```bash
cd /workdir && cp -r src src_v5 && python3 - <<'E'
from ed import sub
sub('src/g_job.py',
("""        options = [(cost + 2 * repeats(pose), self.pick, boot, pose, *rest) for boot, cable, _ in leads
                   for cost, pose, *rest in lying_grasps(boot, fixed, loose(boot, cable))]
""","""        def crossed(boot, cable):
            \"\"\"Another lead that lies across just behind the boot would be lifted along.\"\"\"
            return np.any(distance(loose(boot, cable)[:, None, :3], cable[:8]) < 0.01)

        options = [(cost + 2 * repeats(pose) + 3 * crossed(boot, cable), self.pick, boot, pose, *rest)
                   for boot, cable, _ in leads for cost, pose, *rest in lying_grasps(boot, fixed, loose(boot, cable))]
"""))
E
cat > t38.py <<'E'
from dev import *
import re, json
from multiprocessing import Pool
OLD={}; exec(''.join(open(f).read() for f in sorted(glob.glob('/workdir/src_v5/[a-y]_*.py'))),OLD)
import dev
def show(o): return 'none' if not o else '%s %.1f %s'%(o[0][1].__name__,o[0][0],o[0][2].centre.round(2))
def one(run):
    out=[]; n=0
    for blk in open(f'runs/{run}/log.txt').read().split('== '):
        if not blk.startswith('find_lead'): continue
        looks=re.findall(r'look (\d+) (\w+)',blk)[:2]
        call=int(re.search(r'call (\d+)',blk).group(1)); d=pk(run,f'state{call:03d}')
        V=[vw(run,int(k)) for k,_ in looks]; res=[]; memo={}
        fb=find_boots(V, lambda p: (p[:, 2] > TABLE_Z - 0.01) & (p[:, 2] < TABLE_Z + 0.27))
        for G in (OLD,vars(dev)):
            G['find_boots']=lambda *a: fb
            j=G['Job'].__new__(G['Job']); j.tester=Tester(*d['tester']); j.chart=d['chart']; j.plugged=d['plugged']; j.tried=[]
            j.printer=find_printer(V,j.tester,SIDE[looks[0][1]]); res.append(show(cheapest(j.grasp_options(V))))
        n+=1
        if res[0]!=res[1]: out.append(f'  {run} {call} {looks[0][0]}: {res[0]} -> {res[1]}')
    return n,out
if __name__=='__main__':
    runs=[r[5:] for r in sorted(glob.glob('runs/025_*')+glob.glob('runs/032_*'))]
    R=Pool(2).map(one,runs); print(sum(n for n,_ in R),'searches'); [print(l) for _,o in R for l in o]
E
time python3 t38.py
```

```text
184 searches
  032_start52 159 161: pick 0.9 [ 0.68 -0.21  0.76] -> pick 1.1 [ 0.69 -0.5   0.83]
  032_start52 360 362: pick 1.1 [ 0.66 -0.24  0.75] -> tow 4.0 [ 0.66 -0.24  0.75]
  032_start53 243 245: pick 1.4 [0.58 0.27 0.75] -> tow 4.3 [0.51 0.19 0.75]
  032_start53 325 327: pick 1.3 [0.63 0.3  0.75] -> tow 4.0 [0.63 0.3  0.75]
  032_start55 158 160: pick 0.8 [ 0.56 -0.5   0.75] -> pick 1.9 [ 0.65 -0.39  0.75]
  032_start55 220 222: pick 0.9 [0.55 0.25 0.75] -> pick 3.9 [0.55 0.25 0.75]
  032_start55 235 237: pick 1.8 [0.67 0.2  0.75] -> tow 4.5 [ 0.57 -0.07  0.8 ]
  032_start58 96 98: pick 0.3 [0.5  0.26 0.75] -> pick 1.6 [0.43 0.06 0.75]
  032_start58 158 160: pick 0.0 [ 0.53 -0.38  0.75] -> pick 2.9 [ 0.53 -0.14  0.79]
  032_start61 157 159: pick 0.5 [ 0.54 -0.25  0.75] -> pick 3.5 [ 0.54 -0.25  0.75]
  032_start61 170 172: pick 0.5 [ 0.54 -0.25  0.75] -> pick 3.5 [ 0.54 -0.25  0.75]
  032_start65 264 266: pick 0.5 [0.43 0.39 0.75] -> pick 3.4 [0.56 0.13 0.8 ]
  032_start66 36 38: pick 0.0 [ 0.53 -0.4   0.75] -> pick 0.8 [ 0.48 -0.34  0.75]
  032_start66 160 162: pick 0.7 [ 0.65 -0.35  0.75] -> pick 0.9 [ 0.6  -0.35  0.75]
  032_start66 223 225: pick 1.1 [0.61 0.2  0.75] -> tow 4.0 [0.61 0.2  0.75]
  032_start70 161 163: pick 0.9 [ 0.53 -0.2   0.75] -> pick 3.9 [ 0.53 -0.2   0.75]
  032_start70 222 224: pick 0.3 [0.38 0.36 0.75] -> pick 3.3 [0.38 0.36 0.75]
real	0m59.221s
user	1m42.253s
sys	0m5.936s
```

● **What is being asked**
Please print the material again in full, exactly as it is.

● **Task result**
```bash
cd /workdir && cp -r src src_v5 && python3 - <<'E'
from ed import sub
sub('src/g_job.py',
("""        options = [(cost + 2 * repeats(pose), self.pick, boot, pose, *rest) for boot, cable, _ in leads
                   for cost, pose, *rest in lying_grasps(boot, fixed, loose(boot, cable))]
""","""        def crossed(boot, cable):
            \"\"\"Another lead that lies across just behind the boot would be lifted along.\"\"\"
            return np.any(distance(loose(boot, cable)[:, None, :3], cable[:8]) < 0.01)

        options = [(cost + 2 * repeats(pose) + 3 * crossed(boot, cable), self.pick, boot, pose, *rest)
                   for boot, cable, _ in leads for cost, pose, *rest in lying_grasps(boot, fixed, loose(boot, cable))]
"""))
E
cat > t38.py <<'E'
from dev import *
import re, json
from multiprocessing import Pool
OLD={}; exec(''.join(open(f).read() for f in sorted(glob.glob('/workdir/src_v5/[a-y]_*.py'))),OLD)
import dev
def show(o): return 'none' if not o else '%s %.1f %s'%(o[0][1].__name__,o[0][0],o[0][2].centre.round(2))
def one(run):
    out=[]; n=0
    for blk in open(f'runs/{run}/log.txt').read().split('== '):
        if not blk.startswith('find_lead'): continue
        looks=re.findall(r'look (\d+) (\w+)',blk)[:2]
        call=int(re.search(r'call (\d+)',blk).group(1)); d=pk(run,f'state{call:03d}')
        V=[vw(run,int(k)) for k,_ in looks]; res=[]; memo={}
        fb=find_boots(V, lambda p: (p[:, 2] > TABLE_Z - 0.01) & (p[:, 2] < TABLE_Z + 0.27))
        for G in (OLD,vars(dev)):
            G['find_boots']=lambda *a: fb
            j=G['Job'].__new__(G['Job']); j.tester=Tester(*d['tester']); j.chart=d['chart']; j.plugged=d['plugged']; j.tried=[]
            j.printer=find_printer(V,j.tester,SIDE[looks[0][1]]); res.append(show(cheapest(j.grasp_options(V))))
        n+=1
        if res[0]!=res[1]: out.append(f'  {run} {call} {looks[0][0]}: {res[0]} -> {res[1]}')
    return n,out
if __name__=='__main__':
    runs=[r[5:] for r in sorted(glob.glob('runs/025_*')+glob.glob('runs/032_*'))]
    R=Pool(2).map(one,runs); print(sum(n for n,_ in R),'searches'); [print(l) for _,o in R for l in o]
E
time python3 t38.py
```

```text
184 searches
  032_start52 159 161: pick 0.9 [ 0.68 -0.21  0.76] -> pick 1.1 [ 0.69 -0.5   0.83]
  032_start52 360 362: pick 1.1 [ 0.66 -0.24  0.75] -> tow 4.0 [ 0.66 -0.24  0.75]
  032_start53 243 245: pick 1.4 [0.58 0.27 0.75] -> tow 4.3 [0.51 0.19 0.75]
  032_start53 325 327: pick 1.3 [0.63 0.3  0.75] -> tow 4.0 [0.63 0.3  0.75]
  032_start55 158 160: pick 0.8 [ 0.56 -0.5   0.75] -> pick 1.9 [ 0.65 -0.39  0.75]
  032_start55 220 222: pick 0.9 [0.55 0.25 0.75] -> pick 3.9 [0.55 0.25 0.75]
  032_start55 235 237: pick 1.8 [0.67 0.2  0.75] -> tow 4.5 [ 0.57 -0.07  0.8 ]
  032_start58 96 98: pick 0.3 [0.5  0.26 0.75] -> pick 1.6 [0.43 0.06 0.75]
  032_start58 158 160: pick 0.0 [ 0.53 -0.38  0.75] -> pick 2.9 [ 0.53 -0.14  0.79]
  032_start61 157 159: pick 0.5 [ 0.54 -0.25  0.75] -> pick 3.5 [ 0.54 -0.25  0.75]
  032_start61 170 172: pick 0.5 [ 0.54 -0.25  0.75] -> pick 3.5 [ 0.54 -0.25  0.75]
  032_start65 264 266: pick 0.5 [0.43 0.39 0.75] -> pick 3.4 [0.56 0.13 0.8 ]
  032_start66 36 38: pick 0.0 [ 0.53 -0.4   0.75] -> pick 0.8 [ 0.48 -0.34  0.75]
  032_start66 160 162: pick 0.7 [ 0.65 -0.35  0.75] -> pick 0.9 [ 0.6  -0.35  0.75]
  032_start66 223 225: pick 1.1 [0.61 0.2  0.75] -> tow 4.0 [0.61 0.2  0.75]
  032_start70 161 163: pick 0.9 [ 0.53 -0.2   0.75] -> pick 3.9 [ 0.53 -0.2   0.75]
  032_start70 222 224: pick 0.3 [0.38 0.36 0.75] -> pick 3.3 [0.38 0.36 0.75]
real	0m59.221s
user	1m42.253s
sys	0m5.936s
```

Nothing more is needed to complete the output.